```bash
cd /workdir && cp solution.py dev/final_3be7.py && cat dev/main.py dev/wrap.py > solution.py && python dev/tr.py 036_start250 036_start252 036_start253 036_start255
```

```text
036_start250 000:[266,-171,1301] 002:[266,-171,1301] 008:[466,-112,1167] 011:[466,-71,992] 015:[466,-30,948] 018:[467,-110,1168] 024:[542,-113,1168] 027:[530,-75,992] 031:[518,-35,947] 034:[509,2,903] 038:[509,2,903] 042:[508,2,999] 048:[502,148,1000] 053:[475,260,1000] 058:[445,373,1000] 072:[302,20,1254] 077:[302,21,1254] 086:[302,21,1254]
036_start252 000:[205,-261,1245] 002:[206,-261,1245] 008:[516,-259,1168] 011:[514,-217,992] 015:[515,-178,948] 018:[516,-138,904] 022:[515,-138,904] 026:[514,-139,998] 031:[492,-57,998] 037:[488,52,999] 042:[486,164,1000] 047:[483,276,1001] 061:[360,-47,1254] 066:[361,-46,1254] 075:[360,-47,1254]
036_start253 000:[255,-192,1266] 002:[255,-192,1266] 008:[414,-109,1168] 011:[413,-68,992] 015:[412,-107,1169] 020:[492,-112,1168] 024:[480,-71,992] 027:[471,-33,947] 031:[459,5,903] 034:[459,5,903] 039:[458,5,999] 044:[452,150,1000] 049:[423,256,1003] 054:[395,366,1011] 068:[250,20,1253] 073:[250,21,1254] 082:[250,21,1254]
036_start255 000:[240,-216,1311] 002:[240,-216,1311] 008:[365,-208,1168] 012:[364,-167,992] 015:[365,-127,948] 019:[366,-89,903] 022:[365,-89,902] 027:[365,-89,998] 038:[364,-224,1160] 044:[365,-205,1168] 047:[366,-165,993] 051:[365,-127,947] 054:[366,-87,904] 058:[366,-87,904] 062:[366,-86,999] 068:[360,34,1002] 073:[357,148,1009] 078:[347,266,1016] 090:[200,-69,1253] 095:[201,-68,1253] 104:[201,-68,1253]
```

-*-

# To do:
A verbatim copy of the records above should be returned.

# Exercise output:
```bash
cd /workdir && cp solution.py dev/final_3be7.py && cat dev/main.py dev/wrap.py > solution.py && python dev/tr.py 036_start250 036_start252 036_start253 036_start255
```

```text
036_start250 000:[266,-171,1301] 002:[266,-171,1301] 008:[466,-112,1167] 011:[466,-71,992] 015:[466,-30,948] 018:[467,-110,1168] 024:[542,-113,1168] 027:[530,-75,992] 031:[518,-35,947] 034:[509,2,903] 038:[509,2,903] 042:[508,2,999] 048:[502,148,1000] 053:[475,260,1000] 058:[445,373,1000] 072:[302,20,1254] 077:[302,21,1254] 086:[302,21,1254]
036_start252 000:[205,-261,1245] 002:[206,-261,1245] 008:[516,-259,1168] 011:[514,-217,992] 015:[515,-178,948] 018:[516,-138,904] 022:[515,-138,904] 026:[514,-139,998] 031:[492,-57,998] 037:[488,52,999] 042:[486,164,1000] 047:[483,276,1001] 061:[360,-47,1254] 066:[361,-46,1254] 075:[360,-47,1254]
036_start253 000:[255,-192,1266] 002:[255,-192,1266] 008:[414,-109,1168] 011:[413,-68,992] 015:[412,-107,1169] 020:[492,-112,1168] 024:[480,-71,992] 027:[471,-33,947] 031:[459,5,903] 034:[459,5,903] 039:[458,5,999] 044:[452,150,1000] 049:[423,256,1003] 054:[395,366,1011] 068:[250,20,1253] 073:[250,21,1254] 082:[250,21,1254]
036_start255 000:[240,-216,1311] 002:[240,-216,1311] 008:[365,-208,1168] 012:[364,-167,992] 015:[365,-127,948] 019:[366,-89,903] 022:[365,-89,902] 027:[365,-89,998] 038:[364,-224,1160] 044:[365,-205,1168] 047:[366,-165,993] 051:[365,-127,947] 054:[366,-87,904] 058:[366,-87,904] 062:[366,-86,999] 068:[360,34,1002] 073:[357,148,1009] 078:[347,266,1016] 090:[200,-69,1253] 095:[201,-68,1253] 104:[201,-68,1253]
```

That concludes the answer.